Luteal Phase

We've reached the final part of our Cycle School series—the luteal phase, also known as your inner Autumn or pre-menstrual time. This phase occurs between ovulation and your next period. While it's often associated with PMS symptoms, supporting yourself hormonally and living cyclically can make the luteal phase a wonderful time to prioritize your needs.

Did you know

During the luteal phase, progesterone levels peak, preparing the uterus for pregnancy and causing a slight rise in body temperature. Your metabolism speeds up, which can increase appetite and lead to bloating and breast tenderness. Hormonal changes may cause mood swings and skin sensitivity, but understanding these shifts can help you manage them. This phase is a good time for rest and self-care, as the body also needs more nutrients like magnesium and vitamin B6 to stay balanced.

The Science of Your Luteal Phase

After ovulation, your body assumes a potential pregnancy.

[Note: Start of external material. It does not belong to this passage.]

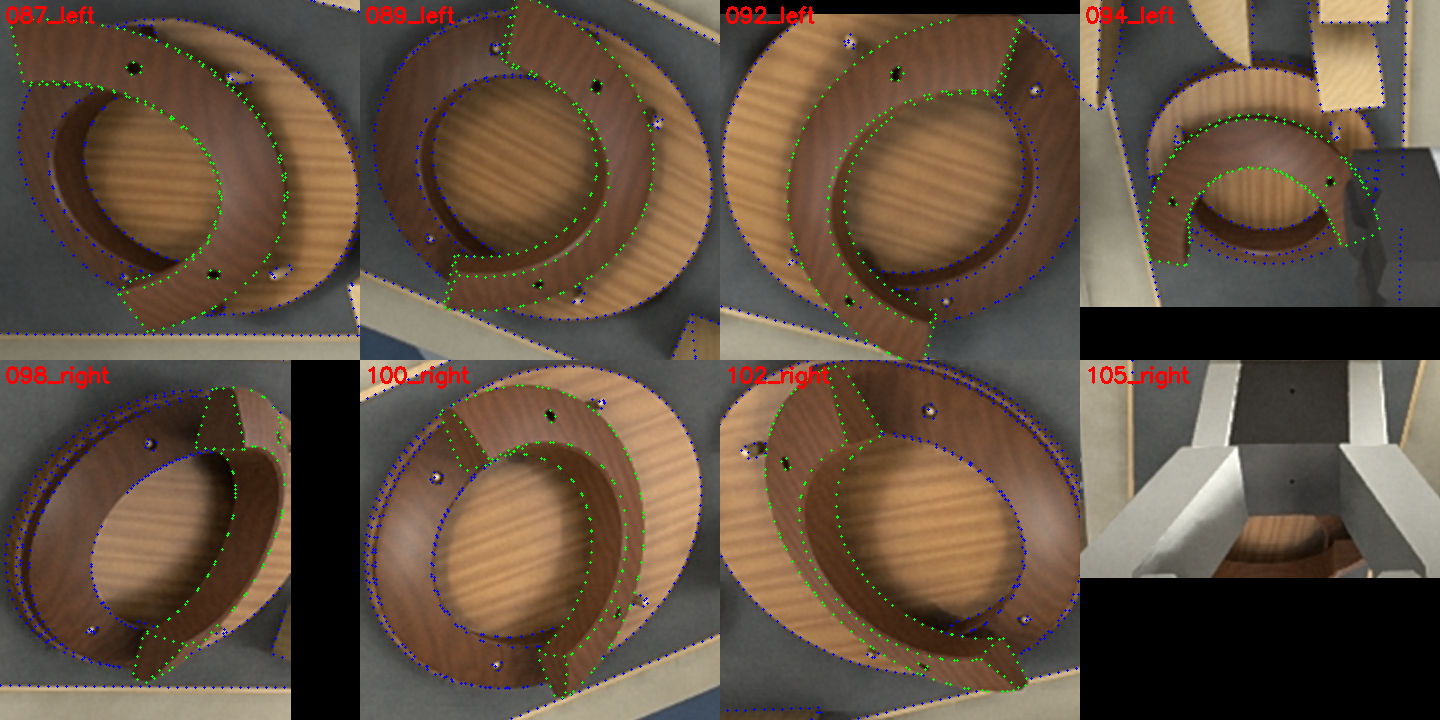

The corpus luteum, formed from the released egg, produces progesterone to support early pregnancy.

About a week later, if no pregnancy occurs, the corpus luteum breaks down, signaling that the womb lining is not needed, and menstruation begins. This breakdown leads to a drop in progesterone and estrogen levels, triggering your period and potentially causing PMS symptoms if the drop is too dramatic.

How You Might Feel During the Luteal Phase

In this phase, progesterone is dominant. If estrogen is the Beyoncé of hormones, progesterone is more of a Billie Eilish: introverted, straightforward, and lower energy. You may feel more insular, sensitive, and easily overwhelmed because your body is in a protective mode, thinking there might be a pregnancy.

Hormonal ups and downs during the luteal phase, including the drop in estrogen after ovulation and the drop in both progesterone and estrogen before menstruation, can cause mood swings and PMS symptoms like bloating or skin breakouts. Extreme mood drops or anxiety may indicate hormonal imbalances or PMDD (Premenstrual Dysphoric Disorder), which should be discussed with a doctor.

Self-Care in Your Luteal Phase

Self-care is crucial during this phase. The anxiety and stress associated with PMS often occur when we push ourselves too hard physically and mentally. Here’s how to nurture your well-being during this time.

Movement

Exercise can boost your mood, relieve bloating, and help with PMS cramping. However, listen to your body—if you’re not feeling energetic, don’t push yourself. Your body temperature naturally rises during this phase, making intense cardio more exhausting. Enjoy your favourite exercises but be mindful of your energy levels.

Nutrition

Hunger increases during the luteal phase because your body is busy. While you might crave sugary or fried foods, try to maintain a balanced diet to avoid inflammation that can worsen period pain. Focus on whole foods rich in vitamins B6, B12, D, and C, and magnesium to manage PMS symptoms. Dark leafy greens, complex carbohydrates, and oily fish like salmon are excellent choices. If you crave sweets, dark chocolate is a great option as it’s full of magnesium.

If alcohol affects your mood, consider swapping wine for kombucha, which can help maintain a balanced diet and support your overall well-being.

Rest

Support your mental well-being by taking it easy and making time for activities that make you feel good, whether it’s catching up with a friend, reading a book, or creating a calming environment at home. Slow down, say no to unnecessary tasks, and ask for help when needed.

How Oemph Can Help During Your Luteal Phase

Our Oemph products, such as Calm Your Farm and Go With The Flow, are designed to alleviate pre-menstrual cramping and anxiety. These supplements can be seamlessly incorporated into your daily routine, whether you are organizing at home or attending a yoga class.

If you experience additional symptoms like bloating, low mood, and fatigue, our comprehensive range of supplements can help manage these issues and support a smoother cycle. Stay tuned for our upcoming product launch, aimed at further enhancing your menstrual health.

Fast Facts

Progesterone Peak

During the luteal phase, progesterone levels peak, which helps prepare the uterine lining for a potential pregnancy.

Temperature Rise

Progesterone causes a slight rise in body temperature, which can be tracked for fertility awareness.

Increased Metabolism

Your metabolism speeds up during the luteal phase, leading to increased calorie burning and often a greater appetite.

Mood Changes

Hormonal fluctuations can lead to mood swings, irritability, and even anxiety, commonly known as PMS. However, understanding and supporting your hormones can help manage these symptoms.

Fluid Retention

Progesterone can cause the body to retain more fluid, leading to bloating and breast tenderness.

Energy Shift

Many women feel a natural shift towards introspection and lower energy levels, making it an ideal time for rest and self-care.

Skin Sensitivity

Changes in hormone levels can make your skin more sensitive and prone to breakouts during the luteal phase.

Nutrient Needs

The body requires more nutrients like magnesium and vitamin B6 to help combat PMS symptoms and support overall well-being during this phase.